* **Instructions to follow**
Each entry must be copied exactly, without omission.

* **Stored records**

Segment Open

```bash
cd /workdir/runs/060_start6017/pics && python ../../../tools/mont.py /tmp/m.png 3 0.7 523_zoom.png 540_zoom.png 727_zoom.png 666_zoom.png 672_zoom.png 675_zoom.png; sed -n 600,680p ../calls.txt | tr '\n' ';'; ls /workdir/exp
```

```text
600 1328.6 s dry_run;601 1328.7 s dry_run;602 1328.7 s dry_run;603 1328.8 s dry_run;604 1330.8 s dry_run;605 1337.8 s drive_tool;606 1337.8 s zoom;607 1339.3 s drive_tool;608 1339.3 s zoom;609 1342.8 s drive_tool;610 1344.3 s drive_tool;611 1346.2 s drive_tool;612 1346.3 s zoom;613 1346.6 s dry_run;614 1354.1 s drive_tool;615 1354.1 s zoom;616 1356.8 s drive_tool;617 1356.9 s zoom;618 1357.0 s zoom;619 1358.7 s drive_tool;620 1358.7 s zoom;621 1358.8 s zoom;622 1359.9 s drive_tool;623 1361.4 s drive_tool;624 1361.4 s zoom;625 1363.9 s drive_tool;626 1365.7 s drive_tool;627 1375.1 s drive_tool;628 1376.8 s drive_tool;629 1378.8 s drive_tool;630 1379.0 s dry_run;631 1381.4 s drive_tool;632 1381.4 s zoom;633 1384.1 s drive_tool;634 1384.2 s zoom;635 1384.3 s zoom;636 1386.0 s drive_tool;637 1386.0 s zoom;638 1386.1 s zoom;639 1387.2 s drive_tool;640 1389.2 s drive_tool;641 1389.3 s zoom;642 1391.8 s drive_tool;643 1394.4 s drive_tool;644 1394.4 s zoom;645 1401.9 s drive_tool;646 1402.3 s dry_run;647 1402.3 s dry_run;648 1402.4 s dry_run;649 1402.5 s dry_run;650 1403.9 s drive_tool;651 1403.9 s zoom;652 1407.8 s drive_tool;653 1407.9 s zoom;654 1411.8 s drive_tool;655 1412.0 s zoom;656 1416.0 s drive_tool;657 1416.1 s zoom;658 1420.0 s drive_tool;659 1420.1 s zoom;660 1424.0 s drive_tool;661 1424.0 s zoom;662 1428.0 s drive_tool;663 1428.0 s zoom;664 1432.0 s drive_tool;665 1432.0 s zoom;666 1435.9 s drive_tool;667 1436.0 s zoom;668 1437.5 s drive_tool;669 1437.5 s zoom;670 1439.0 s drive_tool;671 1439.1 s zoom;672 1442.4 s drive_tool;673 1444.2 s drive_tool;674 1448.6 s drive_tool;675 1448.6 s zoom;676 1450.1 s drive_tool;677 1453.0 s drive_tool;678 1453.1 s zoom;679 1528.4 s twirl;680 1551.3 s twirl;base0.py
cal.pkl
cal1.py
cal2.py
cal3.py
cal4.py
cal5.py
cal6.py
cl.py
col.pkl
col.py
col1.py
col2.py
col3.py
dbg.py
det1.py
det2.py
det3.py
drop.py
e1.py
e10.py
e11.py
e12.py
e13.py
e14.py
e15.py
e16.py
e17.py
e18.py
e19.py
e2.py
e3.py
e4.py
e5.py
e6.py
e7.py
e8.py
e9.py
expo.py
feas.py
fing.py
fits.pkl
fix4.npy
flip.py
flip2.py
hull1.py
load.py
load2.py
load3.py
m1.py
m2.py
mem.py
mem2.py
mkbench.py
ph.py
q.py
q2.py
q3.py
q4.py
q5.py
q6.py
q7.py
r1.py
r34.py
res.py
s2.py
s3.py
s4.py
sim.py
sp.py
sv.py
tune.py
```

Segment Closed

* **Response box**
```bash
cd /workdir/runs/060_start6017/pics && python ../../../tools/mont.py /tmp/m.png 3 0.7 523_zoom.png 540_zoom.png 727_zoom.png 666_zoom.png 672_zoom.png 675_zoom.png; sed -n 600,680p ../calls.txt | tr '\n' ';'; ls /workdir/exp
```

```text
600 1328.6 s dry_run;601 1328.7 s dry_run;602 1328.7 s dry_run;603 1328.8 s dry_run;604 1330.8 s dry_run;605 1337.8 s drive_tool;606 1337.8 s zoom;607 1339.3 s drive_tool;608 1339.3 s zoom;609 1342.8 s drive_tool;610 1344.3 s drive_tool;611 1346.2 s drive_tool;612 1346.3 s zoom;613 1346.6 s dry_run;614 1354.1 s drive_tool;615 1354.1 s zoom;616 1356.8 s drive_tool;617 1356.9 s zoom;618 1357.0 s zoom;619 1358.7 s drive_tool;620 1358.7 s zoom;621 1358.8 s zoom;622 1359.9 s drive_tool;623 1361.4 s drive_tool;624 1361.4 s zoom;625 1363.9 s drive_tool;626 1365.7 s drive_tool;627 1375.1 s drive_tool;628 1376.8 s drive_tool;629 1378.8 s drive_tool;630 1379.0 s dry_run;631 1381.4 s drive_tool;632 1381.4 s zoom;633 1384.1 s drive_tool;634 1384.2 s zoom;635 1384.3 s zoom;636 1386.0 s drive_tool;637 1386.0 s zoom;638 1386.1 s zoom;639 1387.2 s drive_tool;640 1389.2 s drive_tool;641 1389.3 s zoom;642 1391.8 s drive_tool;643 1394.4 s drive_tool;644 1394.4 s zoom;645 1401.9 s drive_tool;646 1402.3 s dry_run;647 1402.3 s dry_run;648 1402.4 s dry_run;649 1402.5 s dry_run;650 1403.9 s drive_tool;651 1403.9 s zoom;652 1407.8 s drive_tool;653 1407.9 s zoom;654 1411.8 s drive_tool;655 1412.0 s zoom;656 1416.0 s drive_tool;657 1416.1 s zoom;658 1420.0 s drive_tool;659 1420.1 s zoom;660 1424.0 s drive_tool;661 1424.0 s zoom;662 1428.0 s drive_tool;663 1428.0 s zoom;664 1432.0 s drive_tool;665 1432.0 s zoom;666 1435.9 s drive_tool;667 1436.0 s zoom;668 1437.5 s drive_tool;669 1437.5 s zoom;670 1439.0 s drive_tool;671 1439.1 s zoom;672 1442.4 s drive_tool;673 1444.2 s drive_tool;674 1448.6 s drive_tool;675 1448.6 s zoom;676 1450.1 s drive_tool;677 1453.0 s drive_tool;678 1453.1 s zoom;679 1528.4 s twirl;680 1551.3 s twirl;base0.py
cal.pkl
cal1.py
cal2.py
cal3.py
cal4.py
cal5.py
cal6.py
cl.py
col.pkl
col.py
col1.py
col2.py
col3.py
dbg.py
det1.py
det2.py
det3.py
drop.py
e1.py
e10.py
e11.py
e12.py
e13.py
e14.py
e15.py
e16.py
e17.py
e18.py
e19.py
e2.py
e3.py
e4.py
e5.py
e6.py
e7.py
e8.py
e9.py
expo.py
feas.py
fing.py
fits.pkl
fix4.npy
flip.py
flip2.py
hull1.py
load.py
load2.py
load3.py
m1.py
m2.py
mem.py
mem2.py
mkbench.py
ph.py
q.py
q2.py
q3.py
q4.py
q5.py
q6.py
q7.py
r1.py
r34.py
res.py
s2.py
s3.py
s4.py
sim.py
sp.py
sv.py
tune.py
```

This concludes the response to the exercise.